2 Août 2017, 06:59am

Publié par LaSourisJOne

Roman.

Bon, je ne suis pas mécontente de quitter ces îles Farallon, îlots très hostiles situés en face de San Francisco. Et où l'héroïne décide de s'installer. Devenue photographe animalière, elle a perdu sa mère à l'âge de 14 ans, continue à lui écrire des lettres perpétuelles, et en reste très marquée,

Elle va y vivre pendant un an, et c'est cette année là, qu'on va vivre avec elle.

Ce n'est rien de dire que la nature est hostile, ici ; c'est plus qu'un euphémisme. C'est ça que j'ai eu hâte de quitter, et l'aspect documentaire animalier qui, en ce qui me concerne, ne m'a pas passionnée, et même ennuyée. Vous saurez tout des éléphants de mer, requins, baleines, goélands, souris... Ah oui, et du poulpe aussi. Que vous apprendrez à détester ! Car c'est à travers leur aspect rude, prolifique, sauvage, étrange, et même criminels qu'ils sont dépeints, le plus généralement. 

Cependant, le roman est très bien structuré. Evoque dans sa maîtrise une Catherine Poulain, ou une Claudie Gallay. Mais j'y mets donc autant de réserves personnelles que pour ces deux auteurs-là : les univers sont trop hostiles, et franchement, vous n'avez qu'une envie, c'est de les quitter. En ce qui me concerne en tout cas.

C'est aussi pour cela que j'ai hésité à mettre un sourire (au lieu de pas du tout) en appréciation de ce roman, compte tenu de la hâte que j'avais de quitter cet univers. Je ne peux donc que reconnaître que le roman est bien fait, et c'est pour cela que j'ai opté pour le sourire finalement.

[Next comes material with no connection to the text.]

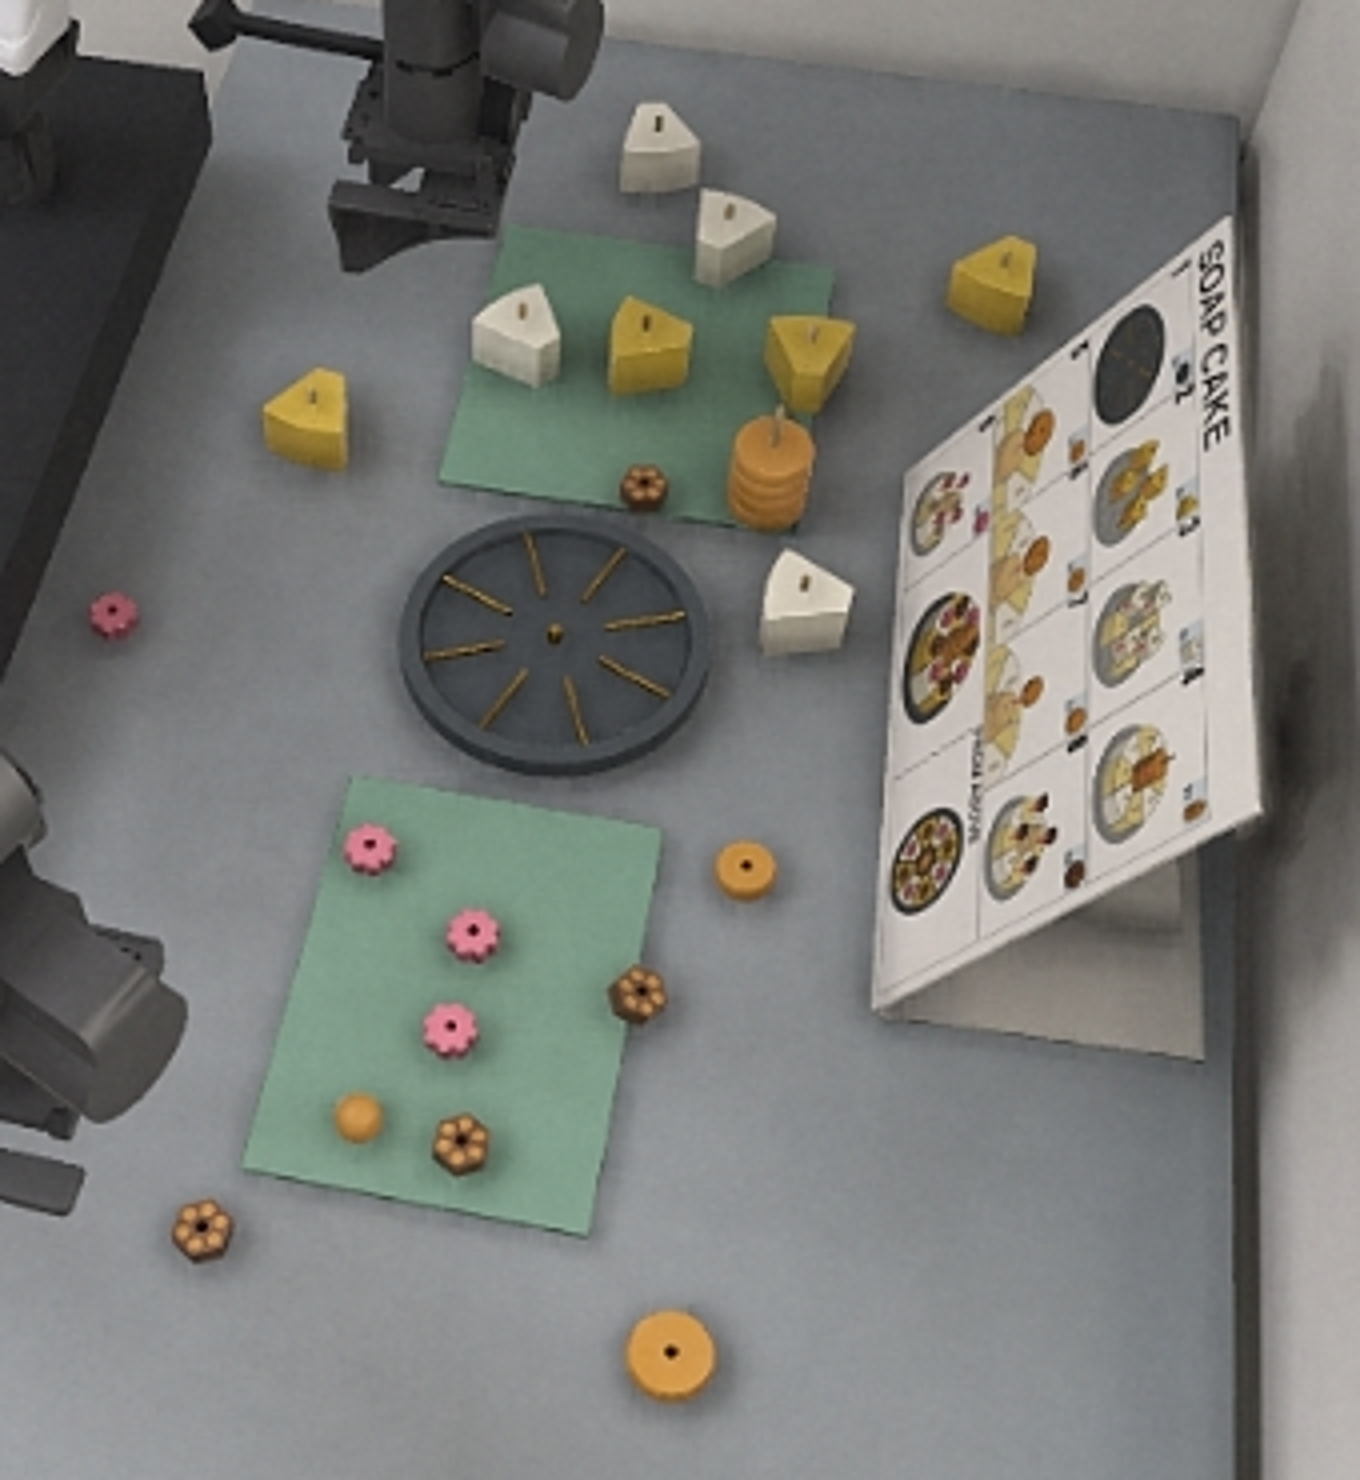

D'autant que ce tableau ne serait évidemment pas complet sans l'aspect humain de ce roman, qui est particulièrement intéressant, mais là encore.............. propre à ajouter à l'ambiance terrible de ce livre !

Elle vit donc sur ce rocher hostile, arride, froid, balayé par les vents, où marcher est déjà un danger, mais, elle n'y vit pas seule ! Elle y vit avec un petit groupe de biologistes, ils partagent donc l'austérité d'une maisonnette spartiate ; et évidemment ce qui va être très intéressant à suivre, à observer, ce sont les personnalités de chacun extrêmement bien campées avec sobriété et efficacité, un peu avec le minimalisme et la retenue d'une Claudie Gallay ou d'une Catherine Poulain justement ; et en tout cas, ce sont le même type de personnage, cabossés par la vie. Taiseux. Qui ont trouvé refugé ici, pour échapper à un deuil, sans qu'aucun n'accepte de se confier spontanément évidemment, tout cela est tû. Chacun vaque à ses occupations, il y a les liens entre certains qui sont donnés à voir par petites touches efficacement. Et évidemment, les chocs, les traumatismes, dont elle ne sera pas exempte, loin de là. Que je ne vous raconte pas, mais qui sont de l'ordre du pire. ! Quelques belles personnes, quelques beaux éclats humains, quand même, mais dans une vision de la vie et du monde quand même assez hostile. 

Le roman est aussi intéressant du point de vue de la photographie, de la réflexion sur l'acte de photographier.

Et même si la fin laisse espérer la lumière, la construction de soi, l'acceptation de l'avenir, et dit la victoire, quand on sait d'où elle vient, on pense avec amertume à la maxime qui semble sous-tendre la pensée de la narratrice : les choses belles naissent du mal... Mouai, pas très optimiste, tout ça... 

Cela dit, c'est une prouesse assez réussie que ce livre.

Merci à Delph de m'avoir permis de le lire :))

Bibliothèque d'Evran.

. Farallon Islands, Abby Geni, éd. Actes Sud. Publié aux EU en 2016, 2017 pour la traduction française.